Я невольно подумал, – глядя на эти примитивные рисунки, неуверенно выведенные дрожащей рукой, которая могла пустить на далекое расстояние стрелу из тугого, выточенного из лосевых рогов, лука или ружейной пулей расколоть бусинку или перышко, – о муках Крэбба над его приходской книгой записей [98] и о неровных каракулях, которые чертили пером те, кто мог с одного конца поля до другого провести плугом прямую борозду. Немало грустных мыслей пришло мне на ум об этих простых воинах, которые искренне и честно, от чистого сердца скрепили своей подписью договора и только лишь со временем научились у белых вероломству и всяким формальным уверткам в выполнении своих обязательств. Подумал я и о том, что не раз, должно быть, легковерный Большая Черепаха, или доверчивый Топорик, ставил свой знак под договором, который ему неправильно зачитывали, и подписывал, сам не зная что, а потом наступал срок, и он оказывался беззащитным перед новыми хозяевами земли, доподлинными дикарями.

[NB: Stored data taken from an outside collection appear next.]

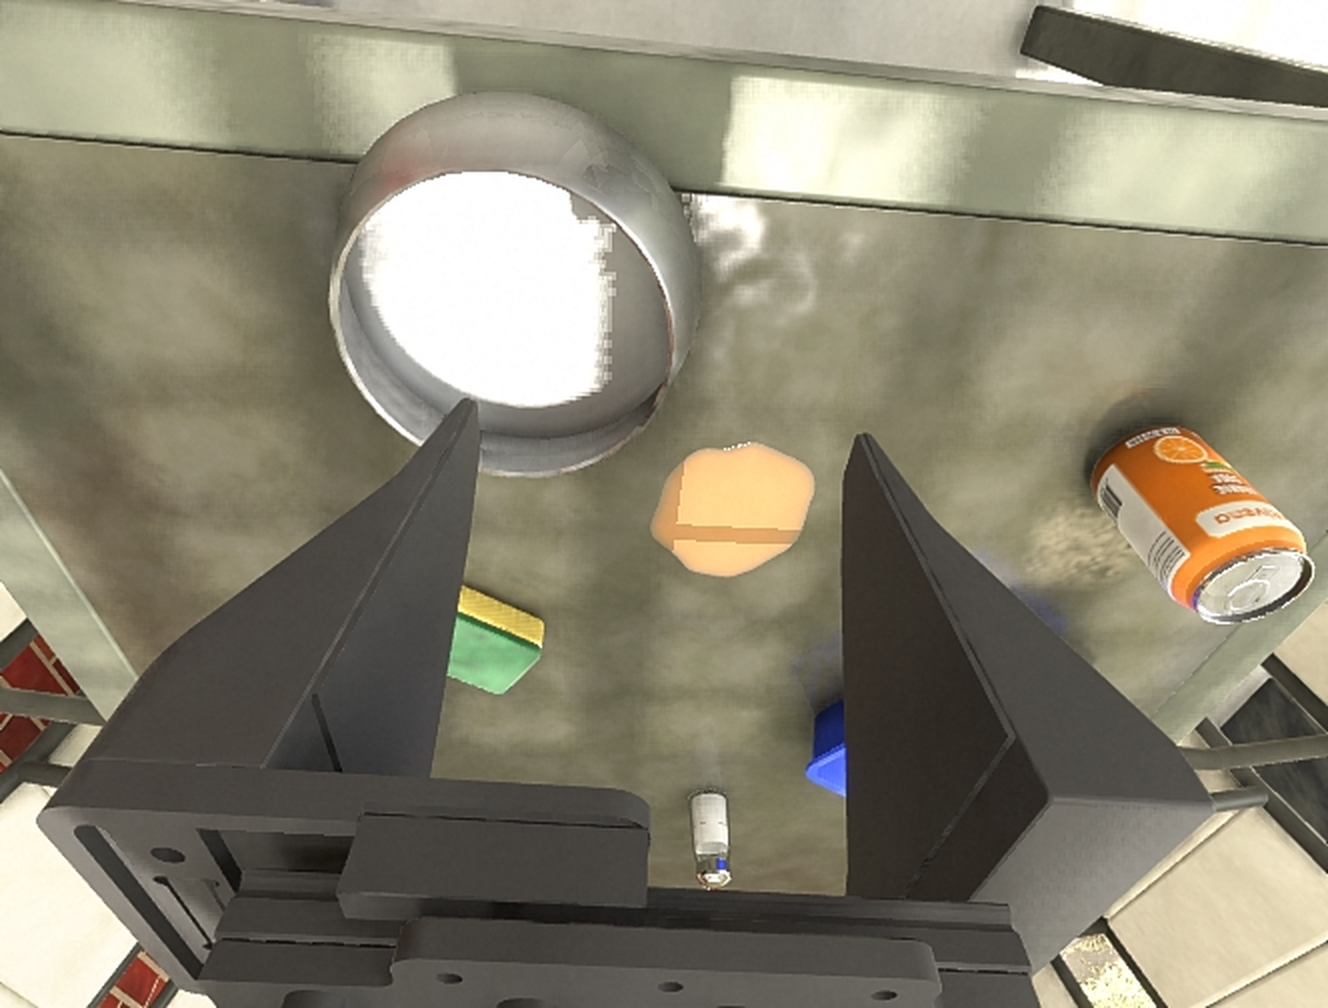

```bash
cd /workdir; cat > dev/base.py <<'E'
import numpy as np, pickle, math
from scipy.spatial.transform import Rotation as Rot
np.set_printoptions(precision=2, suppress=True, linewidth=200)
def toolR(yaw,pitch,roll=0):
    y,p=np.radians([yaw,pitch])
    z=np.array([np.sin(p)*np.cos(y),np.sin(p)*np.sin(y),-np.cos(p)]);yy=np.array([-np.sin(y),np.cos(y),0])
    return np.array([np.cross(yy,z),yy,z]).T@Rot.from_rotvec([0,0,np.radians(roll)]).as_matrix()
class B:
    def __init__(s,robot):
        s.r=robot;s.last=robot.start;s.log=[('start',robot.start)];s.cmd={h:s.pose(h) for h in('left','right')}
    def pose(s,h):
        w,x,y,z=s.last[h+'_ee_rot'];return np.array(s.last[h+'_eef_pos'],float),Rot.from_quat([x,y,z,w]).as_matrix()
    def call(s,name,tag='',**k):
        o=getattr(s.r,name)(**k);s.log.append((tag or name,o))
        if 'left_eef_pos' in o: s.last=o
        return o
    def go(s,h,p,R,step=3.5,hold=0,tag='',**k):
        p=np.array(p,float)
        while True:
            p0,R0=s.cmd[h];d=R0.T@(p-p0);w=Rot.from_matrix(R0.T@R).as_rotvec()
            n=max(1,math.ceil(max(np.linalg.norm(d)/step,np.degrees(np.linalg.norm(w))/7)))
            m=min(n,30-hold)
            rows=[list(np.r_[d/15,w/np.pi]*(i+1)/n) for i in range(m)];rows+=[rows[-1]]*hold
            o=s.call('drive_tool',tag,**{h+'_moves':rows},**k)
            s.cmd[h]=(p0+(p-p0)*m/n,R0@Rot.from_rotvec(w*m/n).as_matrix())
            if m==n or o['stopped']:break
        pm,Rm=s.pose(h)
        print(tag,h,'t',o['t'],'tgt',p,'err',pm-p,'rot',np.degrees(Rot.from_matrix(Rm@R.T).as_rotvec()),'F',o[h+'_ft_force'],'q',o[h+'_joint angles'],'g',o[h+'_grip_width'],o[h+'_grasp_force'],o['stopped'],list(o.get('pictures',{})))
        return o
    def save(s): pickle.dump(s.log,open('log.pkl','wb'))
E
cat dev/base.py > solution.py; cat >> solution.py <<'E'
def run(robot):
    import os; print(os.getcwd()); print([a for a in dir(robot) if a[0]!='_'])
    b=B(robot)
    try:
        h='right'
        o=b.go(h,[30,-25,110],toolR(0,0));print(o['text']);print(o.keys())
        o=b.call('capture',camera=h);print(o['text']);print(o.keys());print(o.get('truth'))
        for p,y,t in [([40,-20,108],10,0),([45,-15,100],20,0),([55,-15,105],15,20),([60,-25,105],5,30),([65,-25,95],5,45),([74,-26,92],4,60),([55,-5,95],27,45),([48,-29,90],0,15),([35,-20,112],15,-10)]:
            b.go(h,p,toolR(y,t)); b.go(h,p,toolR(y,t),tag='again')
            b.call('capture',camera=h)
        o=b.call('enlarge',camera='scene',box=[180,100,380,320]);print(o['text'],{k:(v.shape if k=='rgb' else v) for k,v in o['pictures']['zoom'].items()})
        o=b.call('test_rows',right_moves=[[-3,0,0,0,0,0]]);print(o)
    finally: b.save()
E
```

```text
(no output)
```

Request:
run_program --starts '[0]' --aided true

Незадолго до обеда, назначенного на ранний час, наш хозяин объявил, что несколько членов законодательного собрания хотят оказать нам честь своим посещением. Он еще прежде любезно предоставил в наше распоряжение будуар своей жены, и когда я попросил провести к нам гостей, он с грустью и опаской посмотрел на свой красивый ковер, но в ту минуту я был чем-то занят и не понял причины его смущения.

Думается, было бы куда приятнее для всех заинтересованных сторон, и, полагаю, не явилось бы посягательством на чью-то независимость, если бы кое-кто из джентльменов не только примирился с жалким предрассудком пользоваться плевательницей, но и на время снизошел бы до такой нелепой условности, как носовой платок.

Дождь по-прежнему лил как из ведра, и когда мы после обеда спустились к баркасу (на этом судне нам теперь предстояло следовать дальше), погода была такая беспросветная, такая безнадежно мокрая, что хуже не бывает. Да и самый вид судна, на котором мы должны были провести три или четыре дня, далеко не был отрадным: он наводил на недоуменные размышления о том, где же будут размещаться пассажиры ночью, и открывал широкое поле для догадок касательно прочих удобств тоже не слишком утешительных.

Как бы то ни было, снаружи это была самая настоящая баржа, на которой был сооружен маленький домик; а внутри это был цыганский табор на ярмарке: джентльменов разместили как зрителей в одном из тех паноптикумов на колесах, где за пенни показывают разные чудеса, а дам – за красной занавеской, точно карликов и великанов того же паноптикума, частная жизнь которых скрыта от посторонних глаз.

вернуться

98

…о муках Крэбба над его приходской книгой записей… – Джордж Крэбб (1754—1831) – английский поэт, пастор. Диккенс имеет в виду его поэму «Приходские списки» (1807), рисующую жизнь английской деревни.